Em 2004, o estudo mostrou que os autistas representavam uma a cada 166 pessoas. Os dados mais recentes, de março de 2020, apontam que o número avançou para uma a cada 54. Uma das razões para o aumento é a ampliação do acesso ao diagnóstico. O que indica que, anteriormente, menos pessoas o conseguiam, ou seja, um número significativo de pessoas cresceram sem saber da condição. Pessoas que só se descobrem autistas na idade adulta.
“Ninguém nunca me explicou porque eu era tão ruim de paquerar”, conta de forma bem-humorada a jornalista Renata Simões, de 43 anos. Renata tem autismo altamente funcional, o que lhe permitiu desenvolver uma carreira justamente em uma área com a qual os autistas costumam ter profunda dificuldade de lidar, a comunicação. Formada em jornalismo, atua como diretora, produtora, editora, roteirista e ainda como apresentadora e repórter, com trabalhos em canais de abrangência nacional, como TV Cultura e Rede Globo.

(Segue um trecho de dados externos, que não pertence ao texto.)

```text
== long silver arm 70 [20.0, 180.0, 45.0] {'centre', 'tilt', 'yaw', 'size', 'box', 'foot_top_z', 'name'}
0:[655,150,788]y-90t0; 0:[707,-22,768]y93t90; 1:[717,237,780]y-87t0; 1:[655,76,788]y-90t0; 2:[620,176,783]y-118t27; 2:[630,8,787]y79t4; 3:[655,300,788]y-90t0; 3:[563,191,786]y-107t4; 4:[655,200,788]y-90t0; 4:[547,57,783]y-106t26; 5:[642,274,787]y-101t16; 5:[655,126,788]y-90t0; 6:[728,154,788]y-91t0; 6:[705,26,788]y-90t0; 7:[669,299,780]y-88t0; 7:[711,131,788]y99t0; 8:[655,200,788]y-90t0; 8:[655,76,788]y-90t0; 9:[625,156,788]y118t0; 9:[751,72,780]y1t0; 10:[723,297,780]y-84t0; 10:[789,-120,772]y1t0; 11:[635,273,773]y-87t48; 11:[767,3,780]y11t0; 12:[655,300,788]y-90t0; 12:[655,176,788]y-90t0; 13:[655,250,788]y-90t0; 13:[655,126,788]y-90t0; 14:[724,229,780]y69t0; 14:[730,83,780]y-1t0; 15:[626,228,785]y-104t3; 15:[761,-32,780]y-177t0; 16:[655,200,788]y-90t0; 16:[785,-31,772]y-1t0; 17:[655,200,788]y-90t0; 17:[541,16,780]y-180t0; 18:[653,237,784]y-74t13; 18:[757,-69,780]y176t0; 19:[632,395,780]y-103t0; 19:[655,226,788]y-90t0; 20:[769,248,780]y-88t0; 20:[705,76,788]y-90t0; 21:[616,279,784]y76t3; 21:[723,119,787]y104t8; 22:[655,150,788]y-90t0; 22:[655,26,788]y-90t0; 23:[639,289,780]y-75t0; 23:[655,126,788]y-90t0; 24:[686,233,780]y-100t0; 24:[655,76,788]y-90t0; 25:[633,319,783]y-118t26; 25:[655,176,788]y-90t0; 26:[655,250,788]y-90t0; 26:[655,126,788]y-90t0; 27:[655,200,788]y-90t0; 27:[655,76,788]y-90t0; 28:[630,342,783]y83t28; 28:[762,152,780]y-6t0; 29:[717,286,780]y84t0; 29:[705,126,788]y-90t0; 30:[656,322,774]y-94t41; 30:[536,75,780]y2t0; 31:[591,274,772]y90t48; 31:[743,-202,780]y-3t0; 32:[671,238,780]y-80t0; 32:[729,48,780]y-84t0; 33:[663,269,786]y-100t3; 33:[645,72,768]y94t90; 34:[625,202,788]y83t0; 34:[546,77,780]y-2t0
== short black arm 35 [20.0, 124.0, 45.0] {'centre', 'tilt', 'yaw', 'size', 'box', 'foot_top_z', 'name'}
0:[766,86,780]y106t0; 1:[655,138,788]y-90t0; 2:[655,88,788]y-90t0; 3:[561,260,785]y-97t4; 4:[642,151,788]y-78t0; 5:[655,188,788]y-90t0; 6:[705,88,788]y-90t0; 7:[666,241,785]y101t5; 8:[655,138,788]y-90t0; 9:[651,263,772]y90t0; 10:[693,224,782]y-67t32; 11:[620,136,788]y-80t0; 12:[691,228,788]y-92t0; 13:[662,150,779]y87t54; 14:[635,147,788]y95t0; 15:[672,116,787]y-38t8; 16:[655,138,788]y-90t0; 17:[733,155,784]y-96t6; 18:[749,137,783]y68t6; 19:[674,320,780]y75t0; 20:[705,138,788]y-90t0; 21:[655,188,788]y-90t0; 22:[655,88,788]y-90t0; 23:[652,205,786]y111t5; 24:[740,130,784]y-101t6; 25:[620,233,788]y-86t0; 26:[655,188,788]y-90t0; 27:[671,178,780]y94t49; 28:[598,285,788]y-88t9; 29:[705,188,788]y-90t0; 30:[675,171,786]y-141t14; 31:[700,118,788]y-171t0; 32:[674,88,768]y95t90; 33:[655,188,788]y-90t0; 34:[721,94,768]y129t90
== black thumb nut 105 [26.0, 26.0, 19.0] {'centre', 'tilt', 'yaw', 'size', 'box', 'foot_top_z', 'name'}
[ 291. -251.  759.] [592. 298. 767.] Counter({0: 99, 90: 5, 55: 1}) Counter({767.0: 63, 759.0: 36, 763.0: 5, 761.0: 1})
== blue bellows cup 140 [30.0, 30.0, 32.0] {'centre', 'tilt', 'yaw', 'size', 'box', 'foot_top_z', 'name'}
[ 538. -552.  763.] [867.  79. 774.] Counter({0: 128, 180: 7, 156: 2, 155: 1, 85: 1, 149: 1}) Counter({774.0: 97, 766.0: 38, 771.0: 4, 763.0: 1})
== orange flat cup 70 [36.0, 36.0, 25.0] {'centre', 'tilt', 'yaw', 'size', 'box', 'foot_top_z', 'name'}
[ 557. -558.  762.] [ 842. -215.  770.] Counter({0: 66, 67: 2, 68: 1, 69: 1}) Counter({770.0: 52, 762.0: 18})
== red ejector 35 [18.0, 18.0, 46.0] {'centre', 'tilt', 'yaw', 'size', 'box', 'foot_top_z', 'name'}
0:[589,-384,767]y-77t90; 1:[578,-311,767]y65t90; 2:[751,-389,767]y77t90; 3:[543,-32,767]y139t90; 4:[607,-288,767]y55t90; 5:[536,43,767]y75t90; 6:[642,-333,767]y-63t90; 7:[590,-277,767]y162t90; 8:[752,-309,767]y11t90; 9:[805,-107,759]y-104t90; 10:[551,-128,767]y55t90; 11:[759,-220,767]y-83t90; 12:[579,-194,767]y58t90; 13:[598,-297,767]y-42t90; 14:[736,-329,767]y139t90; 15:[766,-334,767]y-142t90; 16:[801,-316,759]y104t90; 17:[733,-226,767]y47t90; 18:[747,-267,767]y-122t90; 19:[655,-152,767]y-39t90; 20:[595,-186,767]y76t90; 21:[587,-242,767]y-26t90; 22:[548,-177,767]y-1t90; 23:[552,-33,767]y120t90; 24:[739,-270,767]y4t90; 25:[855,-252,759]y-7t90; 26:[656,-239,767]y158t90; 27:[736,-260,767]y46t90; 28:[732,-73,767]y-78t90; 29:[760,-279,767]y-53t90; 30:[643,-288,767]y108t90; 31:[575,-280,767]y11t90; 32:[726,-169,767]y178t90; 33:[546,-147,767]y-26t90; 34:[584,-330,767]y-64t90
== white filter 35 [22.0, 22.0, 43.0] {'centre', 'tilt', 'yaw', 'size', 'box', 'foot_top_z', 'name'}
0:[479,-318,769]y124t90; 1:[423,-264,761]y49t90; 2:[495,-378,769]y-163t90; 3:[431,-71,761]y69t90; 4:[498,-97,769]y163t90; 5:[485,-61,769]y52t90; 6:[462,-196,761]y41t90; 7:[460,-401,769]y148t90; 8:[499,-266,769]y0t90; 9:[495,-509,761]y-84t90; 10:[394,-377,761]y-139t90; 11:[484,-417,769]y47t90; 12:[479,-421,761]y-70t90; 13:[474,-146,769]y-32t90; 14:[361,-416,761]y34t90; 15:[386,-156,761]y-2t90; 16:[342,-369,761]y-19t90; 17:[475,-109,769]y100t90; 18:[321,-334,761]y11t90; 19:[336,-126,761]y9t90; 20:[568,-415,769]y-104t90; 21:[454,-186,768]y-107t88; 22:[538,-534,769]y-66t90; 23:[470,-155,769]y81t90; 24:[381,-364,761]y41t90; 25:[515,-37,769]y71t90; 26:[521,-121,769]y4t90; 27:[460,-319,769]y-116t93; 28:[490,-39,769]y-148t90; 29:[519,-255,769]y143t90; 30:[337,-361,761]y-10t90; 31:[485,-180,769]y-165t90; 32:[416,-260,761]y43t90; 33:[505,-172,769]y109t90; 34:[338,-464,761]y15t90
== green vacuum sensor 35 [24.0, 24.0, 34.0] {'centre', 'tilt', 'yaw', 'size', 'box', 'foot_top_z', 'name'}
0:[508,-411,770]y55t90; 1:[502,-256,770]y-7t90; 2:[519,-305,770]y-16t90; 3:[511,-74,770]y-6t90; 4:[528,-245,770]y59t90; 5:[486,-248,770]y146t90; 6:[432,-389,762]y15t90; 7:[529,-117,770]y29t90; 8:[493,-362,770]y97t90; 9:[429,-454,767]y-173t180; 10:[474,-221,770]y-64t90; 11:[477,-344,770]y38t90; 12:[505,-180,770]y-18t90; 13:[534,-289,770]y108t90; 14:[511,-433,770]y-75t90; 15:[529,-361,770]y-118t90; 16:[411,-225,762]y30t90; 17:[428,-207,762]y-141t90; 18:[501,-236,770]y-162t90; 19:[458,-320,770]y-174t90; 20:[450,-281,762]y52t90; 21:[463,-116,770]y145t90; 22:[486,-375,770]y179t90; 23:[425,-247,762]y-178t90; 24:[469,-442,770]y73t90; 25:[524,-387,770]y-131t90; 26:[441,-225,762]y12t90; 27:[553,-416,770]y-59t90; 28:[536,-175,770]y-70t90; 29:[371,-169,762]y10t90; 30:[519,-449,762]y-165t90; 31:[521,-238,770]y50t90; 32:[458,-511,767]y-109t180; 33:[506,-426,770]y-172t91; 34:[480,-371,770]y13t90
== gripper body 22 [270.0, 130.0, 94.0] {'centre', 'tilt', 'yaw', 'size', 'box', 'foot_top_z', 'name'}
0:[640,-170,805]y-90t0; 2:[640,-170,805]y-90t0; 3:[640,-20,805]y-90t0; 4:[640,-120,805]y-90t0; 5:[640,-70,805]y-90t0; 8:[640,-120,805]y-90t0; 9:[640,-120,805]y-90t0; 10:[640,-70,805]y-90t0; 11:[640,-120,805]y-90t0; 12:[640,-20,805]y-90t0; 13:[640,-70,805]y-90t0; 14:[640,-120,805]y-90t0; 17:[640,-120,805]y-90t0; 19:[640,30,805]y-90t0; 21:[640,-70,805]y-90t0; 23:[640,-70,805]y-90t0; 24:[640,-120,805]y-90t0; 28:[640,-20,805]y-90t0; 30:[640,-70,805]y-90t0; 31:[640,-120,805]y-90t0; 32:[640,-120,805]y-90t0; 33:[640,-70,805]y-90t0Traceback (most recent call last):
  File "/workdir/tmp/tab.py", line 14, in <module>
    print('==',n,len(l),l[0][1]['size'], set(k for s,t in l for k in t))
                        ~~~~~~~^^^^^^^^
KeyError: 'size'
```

Diagnóstico de autismo significou uma maior consciência sobre quem é e que escolhas fazer
Apesar da inserção no mercado de trabalho em condições de alta competitividade e da espontaneidade, vivacidade e fluência de sua fala, existem outras características suas que o diagnóstico ajudou a compreender. “Foi um alívio e uma explicação de algumas coisas que eu percebia que eram mais difíceis pra mim do que era para as pessoas”, diz.
“Uma vez, estava fazendo reportagem sobre paquera e uma menina falou assim: ‘você vai e fixa o olhar’. Eu não consigo. Realmente me incomoda essa coisa de fixar o olhar. Nossa, eu quero morrer do coração! Então você começa a perceber pequenos padrões de comportamento na sua vida”. Esses padrões vão muito além do flerte e influenciam inúmeras situações cotidianas, como não ver sentido em comentários entendidos como engraçados, por exemplo, ou demorar dias para escrever um e-mail porque a mente está agitada demais para se concentrar.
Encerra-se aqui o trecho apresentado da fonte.